Padahal sebagai makhluk sosial yang beragama, bermartabat
dan berhati nurani, setiap orang dituntut memiliki prinsip hidup homo homini
socius, yakni menganggap manusia adalah teman atau sahabat bagi sesama. Prinsip hidup seperti ini mampu menjadi landasan bagi
setiap orang untuk mengasihi, memperdulikan dan menolong sesama.
Membangun Kesetiakawanan
Dalam kondisi kehidupan masyarakat seperti ini, tentunya
umat Kristen/Gereja perlu terus membangun rasa kesetiakawanan sosial dan jiwa
pengorbanan seperti yang telah ditunjukkan Tuhan Yesus melalui pengorbanan-Nya
di Kayu Salib.
Pertanyaannya, mampukah umat Kristen/Gereja menjadikan
membangkitkan kesetiakawanan sosial dan jiwa pengorbanan di tengah kehidupan
sosial yang semakin egosentris? Sebagai orang percaya dan senantiasa mampu
meneladani Tuhan Yesus Kristus, tentunya tidak ada kata mustahil bagi umat
Kristen/Gereja untuk mengembangkan atau membangun kembali kesetiakawnan sosial
di tengah masyarakat kita.
Pemerintah Indonesia sendiri pun turut merasa penting
pengembangan kesetiakawnan sosial tersebut. Hal itu tercermin dari
kebijakan Pemerintah Republik Indonesia (RI) menetapkan Hari Kesetiakawanaan
Sosial Nasional setiap tanggal 20 Desember sejak Pemerintahan Orde Baru.
Sebelum dicanangkannya Hari Kesetiakawanan Sosial itu, Pemerintah RI
telah mencanangkan Hari Bakti Ssosial tahun 1948.

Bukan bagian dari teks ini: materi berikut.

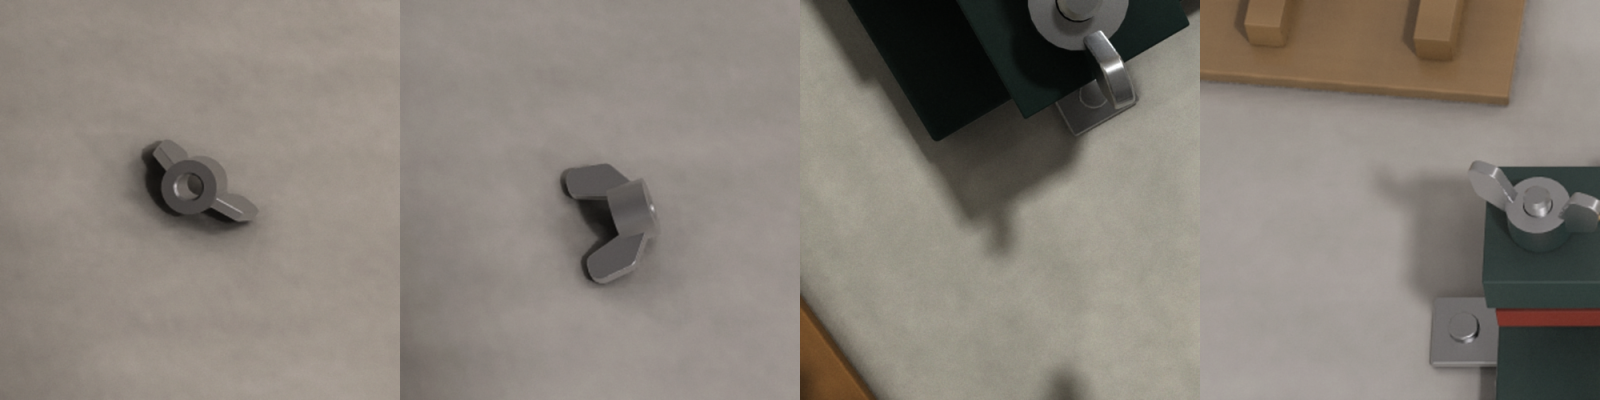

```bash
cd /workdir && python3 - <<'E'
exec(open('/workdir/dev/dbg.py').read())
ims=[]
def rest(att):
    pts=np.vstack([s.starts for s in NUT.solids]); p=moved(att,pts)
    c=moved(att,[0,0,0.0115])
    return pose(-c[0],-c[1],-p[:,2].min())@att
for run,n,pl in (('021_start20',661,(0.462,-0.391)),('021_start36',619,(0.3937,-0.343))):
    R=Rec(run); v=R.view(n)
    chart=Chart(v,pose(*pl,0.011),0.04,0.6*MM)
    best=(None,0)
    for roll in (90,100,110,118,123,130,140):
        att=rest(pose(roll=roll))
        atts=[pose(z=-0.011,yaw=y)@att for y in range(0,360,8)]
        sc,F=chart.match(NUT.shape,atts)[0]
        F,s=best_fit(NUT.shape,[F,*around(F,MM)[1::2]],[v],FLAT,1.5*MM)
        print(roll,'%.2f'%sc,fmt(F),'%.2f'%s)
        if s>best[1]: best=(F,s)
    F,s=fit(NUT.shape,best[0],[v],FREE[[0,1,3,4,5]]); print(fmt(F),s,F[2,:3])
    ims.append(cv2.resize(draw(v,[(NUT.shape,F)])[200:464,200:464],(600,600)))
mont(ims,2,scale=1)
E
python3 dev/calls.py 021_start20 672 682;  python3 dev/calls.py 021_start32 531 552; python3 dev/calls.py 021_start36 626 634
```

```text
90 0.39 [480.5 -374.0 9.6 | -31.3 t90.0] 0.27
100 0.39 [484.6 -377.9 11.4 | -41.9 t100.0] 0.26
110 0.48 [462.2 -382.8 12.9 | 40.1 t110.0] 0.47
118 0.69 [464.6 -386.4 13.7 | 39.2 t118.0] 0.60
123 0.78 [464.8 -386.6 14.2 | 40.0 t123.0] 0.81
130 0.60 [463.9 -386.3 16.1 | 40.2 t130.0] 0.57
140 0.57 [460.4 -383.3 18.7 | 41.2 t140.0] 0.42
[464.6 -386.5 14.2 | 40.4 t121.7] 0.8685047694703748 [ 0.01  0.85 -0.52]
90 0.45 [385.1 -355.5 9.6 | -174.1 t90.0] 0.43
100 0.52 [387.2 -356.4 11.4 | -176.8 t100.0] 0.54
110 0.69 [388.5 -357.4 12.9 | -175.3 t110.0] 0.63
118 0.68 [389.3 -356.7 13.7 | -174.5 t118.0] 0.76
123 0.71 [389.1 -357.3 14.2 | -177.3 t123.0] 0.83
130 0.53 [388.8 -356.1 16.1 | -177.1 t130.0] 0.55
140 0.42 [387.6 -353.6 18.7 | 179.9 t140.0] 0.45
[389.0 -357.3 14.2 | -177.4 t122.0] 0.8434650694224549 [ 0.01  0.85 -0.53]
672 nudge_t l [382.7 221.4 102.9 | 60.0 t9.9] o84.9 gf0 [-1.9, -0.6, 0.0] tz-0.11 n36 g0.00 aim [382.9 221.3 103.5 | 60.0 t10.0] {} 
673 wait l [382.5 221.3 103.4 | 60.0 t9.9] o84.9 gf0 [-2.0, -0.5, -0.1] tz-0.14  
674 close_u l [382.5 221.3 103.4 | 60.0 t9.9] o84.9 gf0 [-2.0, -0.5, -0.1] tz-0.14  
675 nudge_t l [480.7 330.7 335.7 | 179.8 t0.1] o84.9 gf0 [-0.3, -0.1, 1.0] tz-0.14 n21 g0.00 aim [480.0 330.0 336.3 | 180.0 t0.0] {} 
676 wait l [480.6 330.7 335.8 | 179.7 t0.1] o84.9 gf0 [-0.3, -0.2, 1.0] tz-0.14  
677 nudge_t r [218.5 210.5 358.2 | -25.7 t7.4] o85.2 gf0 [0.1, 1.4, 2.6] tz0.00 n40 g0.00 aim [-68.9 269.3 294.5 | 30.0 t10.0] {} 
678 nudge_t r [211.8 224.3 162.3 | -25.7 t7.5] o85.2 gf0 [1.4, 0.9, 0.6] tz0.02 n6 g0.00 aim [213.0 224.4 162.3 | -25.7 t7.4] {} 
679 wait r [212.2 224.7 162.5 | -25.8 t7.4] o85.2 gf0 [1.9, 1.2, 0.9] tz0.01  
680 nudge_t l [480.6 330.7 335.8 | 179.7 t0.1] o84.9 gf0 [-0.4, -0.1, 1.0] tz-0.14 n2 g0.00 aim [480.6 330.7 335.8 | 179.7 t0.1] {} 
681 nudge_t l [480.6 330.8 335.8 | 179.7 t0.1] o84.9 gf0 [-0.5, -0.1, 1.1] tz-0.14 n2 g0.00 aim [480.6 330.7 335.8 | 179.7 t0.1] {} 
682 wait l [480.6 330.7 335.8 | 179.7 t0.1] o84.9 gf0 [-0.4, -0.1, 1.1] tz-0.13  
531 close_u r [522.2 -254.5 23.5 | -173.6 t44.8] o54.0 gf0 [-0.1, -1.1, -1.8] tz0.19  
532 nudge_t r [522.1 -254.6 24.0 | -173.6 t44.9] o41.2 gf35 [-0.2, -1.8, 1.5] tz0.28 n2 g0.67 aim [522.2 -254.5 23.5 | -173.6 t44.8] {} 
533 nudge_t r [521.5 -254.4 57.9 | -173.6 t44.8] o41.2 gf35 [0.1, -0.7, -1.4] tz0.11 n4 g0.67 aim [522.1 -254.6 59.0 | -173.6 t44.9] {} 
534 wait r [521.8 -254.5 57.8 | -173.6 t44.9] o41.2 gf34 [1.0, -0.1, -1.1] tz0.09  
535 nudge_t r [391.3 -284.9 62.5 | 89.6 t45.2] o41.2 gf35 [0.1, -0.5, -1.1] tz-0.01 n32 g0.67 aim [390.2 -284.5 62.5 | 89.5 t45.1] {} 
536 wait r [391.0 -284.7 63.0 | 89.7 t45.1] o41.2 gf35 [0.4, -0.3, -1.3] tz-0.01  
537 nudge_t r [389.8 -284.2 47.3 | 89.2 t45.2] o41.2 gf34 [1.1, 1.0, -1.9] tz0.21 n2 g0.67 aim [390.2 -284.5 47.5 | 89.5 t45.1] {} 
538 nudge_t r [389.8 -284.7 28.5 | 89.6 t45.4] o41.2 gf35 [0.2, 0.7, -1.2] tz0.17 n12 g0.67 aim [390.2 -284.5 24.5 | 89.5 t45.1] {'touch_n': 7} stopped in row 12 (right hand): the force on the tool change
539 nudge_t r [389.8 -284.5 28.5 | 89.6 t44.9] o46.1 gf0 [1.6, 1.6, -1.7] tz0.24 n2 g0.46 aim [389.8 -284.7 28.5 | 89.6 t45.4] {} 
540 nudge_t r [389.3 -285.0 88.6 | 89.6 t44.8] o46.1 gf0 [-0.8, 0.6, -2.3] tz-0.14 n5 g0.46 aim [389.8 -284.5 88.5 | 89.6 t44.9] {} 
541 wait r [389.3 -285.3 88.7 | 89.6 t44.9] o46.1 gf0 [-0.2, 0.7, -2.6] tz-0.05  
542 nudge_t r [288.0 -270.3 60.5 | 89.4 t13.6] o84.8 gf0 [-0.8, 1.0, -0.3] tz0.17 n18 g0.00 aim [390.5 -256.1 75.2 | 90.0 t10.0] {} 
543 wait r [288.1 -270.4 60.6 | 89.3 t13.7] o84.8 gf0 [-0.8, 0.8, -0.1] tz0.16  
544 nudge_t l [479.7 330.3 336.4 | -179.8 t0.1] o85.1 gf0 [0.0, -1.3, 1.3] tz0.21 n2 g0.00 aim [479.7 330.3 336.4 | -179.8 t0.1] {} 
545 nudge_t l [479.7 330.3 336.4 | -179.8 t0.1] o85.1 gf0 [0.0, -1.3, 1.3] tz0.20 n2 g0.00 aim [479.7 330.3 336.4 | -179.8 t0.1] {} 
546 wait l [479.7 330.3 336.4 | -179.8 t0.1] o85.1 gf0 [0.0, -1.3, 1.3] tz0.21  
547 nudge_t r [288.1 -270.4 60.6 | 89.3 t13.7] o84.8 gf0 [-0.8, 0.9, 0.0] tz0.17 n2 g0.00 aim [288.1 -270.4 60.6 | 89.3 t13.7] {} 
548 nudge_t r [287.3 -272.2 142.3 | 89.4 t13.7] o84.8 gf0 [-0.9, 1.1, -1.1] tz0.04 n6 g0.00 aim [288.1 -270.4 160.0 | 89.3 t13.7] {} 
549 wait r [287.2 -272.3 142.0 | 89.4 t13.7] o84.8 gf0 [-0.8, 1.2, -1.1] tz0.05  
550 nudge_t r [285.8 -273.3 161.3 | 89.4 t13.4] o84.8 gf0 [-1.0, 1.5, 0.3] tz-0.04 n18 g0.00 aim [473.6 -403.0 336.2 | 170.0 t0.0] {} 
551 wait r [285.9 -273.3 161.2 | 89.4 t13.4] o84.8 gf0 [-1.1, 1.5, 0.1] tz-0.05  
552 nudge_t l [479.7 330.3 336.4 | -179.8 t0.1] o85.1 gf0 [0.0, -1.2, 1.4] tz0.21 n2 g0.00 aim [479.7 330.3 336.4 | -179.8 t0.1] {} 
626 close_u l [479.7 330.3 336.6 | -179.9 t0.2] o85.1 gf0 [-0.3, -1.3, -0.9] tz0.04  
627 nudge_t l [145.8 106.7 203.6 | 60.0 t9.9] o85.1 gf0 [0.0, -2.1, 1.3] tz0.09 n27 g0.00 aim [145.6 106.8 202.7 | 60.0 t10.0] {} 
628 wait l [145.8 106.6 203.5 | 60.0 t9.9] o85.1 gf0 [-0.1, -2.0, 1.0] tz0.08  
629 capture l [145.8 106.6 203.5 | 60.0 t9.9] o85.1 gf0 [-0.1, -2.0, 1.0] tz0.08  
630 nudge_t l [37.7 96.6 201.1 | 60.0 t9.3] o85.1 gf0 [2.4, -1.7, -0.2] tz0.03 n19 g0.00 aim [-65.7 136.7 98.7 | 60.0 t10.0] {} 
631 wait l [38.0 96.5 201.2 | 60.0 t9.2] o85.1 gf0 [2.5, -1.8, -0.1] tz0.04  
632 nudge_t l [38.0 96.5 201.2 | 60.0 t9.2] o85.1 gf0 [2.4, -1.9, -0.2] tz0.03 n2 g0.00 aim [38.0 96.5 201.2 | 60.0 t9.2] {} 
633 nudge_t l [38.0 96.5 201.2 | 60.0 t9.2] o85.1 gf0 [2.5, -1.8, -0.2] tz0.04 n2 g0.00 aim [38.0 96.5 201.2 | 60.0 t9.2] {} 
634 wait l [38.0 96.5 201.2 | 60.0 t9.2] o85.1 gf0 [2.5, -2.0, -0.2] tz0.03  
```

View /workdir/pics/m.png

Adanya perhatian pemerintah itu juga menunjukkan bahwa
kesetiakawanan sosial merupakan hal yang sangat penting disemaikan kembali di
tengah kehidupan manusia, termasuk di lingkungan Gereja. Gereja dan umat
Kristen mampu menjadi pelopor kesetiakawanan sosial karena telah terlebih
dahulu mendapatkan kelepasan dari belenggu roh-roh ketakutan, kebodohan,
kemalasan dan berbagai kesulitan hidup berkat iman dan kepercayaan kepada Tuhan
Yesus Kristus.
Selain itu, umat Kristen harus lebih mampu menunjukkan
kesetiakwanan sosial sebagai teladan bagi masyaakat umumnya, sebab,
kesetiakawanan merupakan salah satu ciri kehidupan umat Kristen. Betapa
berkembang pun pembangunan fisik Gereja, betapa banyak pun kekayaan materi yang
dimiliki umat Kristen, hal itu tak akan berarti untuk menunjukkan kesaksian
terhadap Kasih Kristus jika tak disertai rasa kesetiakwanan sosial.
Landasan Iman
Firman Allah menjadi landasan iman bagi umat Kristen untuk
mengutamakan kesetiakawanan sosial dalam hidup ketimbang mengejar materi dalam
menjalani hidup ini. Sebagai makhluk sosial yang beragama, bermartabat dan
berhati nurani, setiap orang dituntut memiliki prinsip hidup homo homini
socius, yakni menganggap manusia adalah teman atau sahabat bagi sesama.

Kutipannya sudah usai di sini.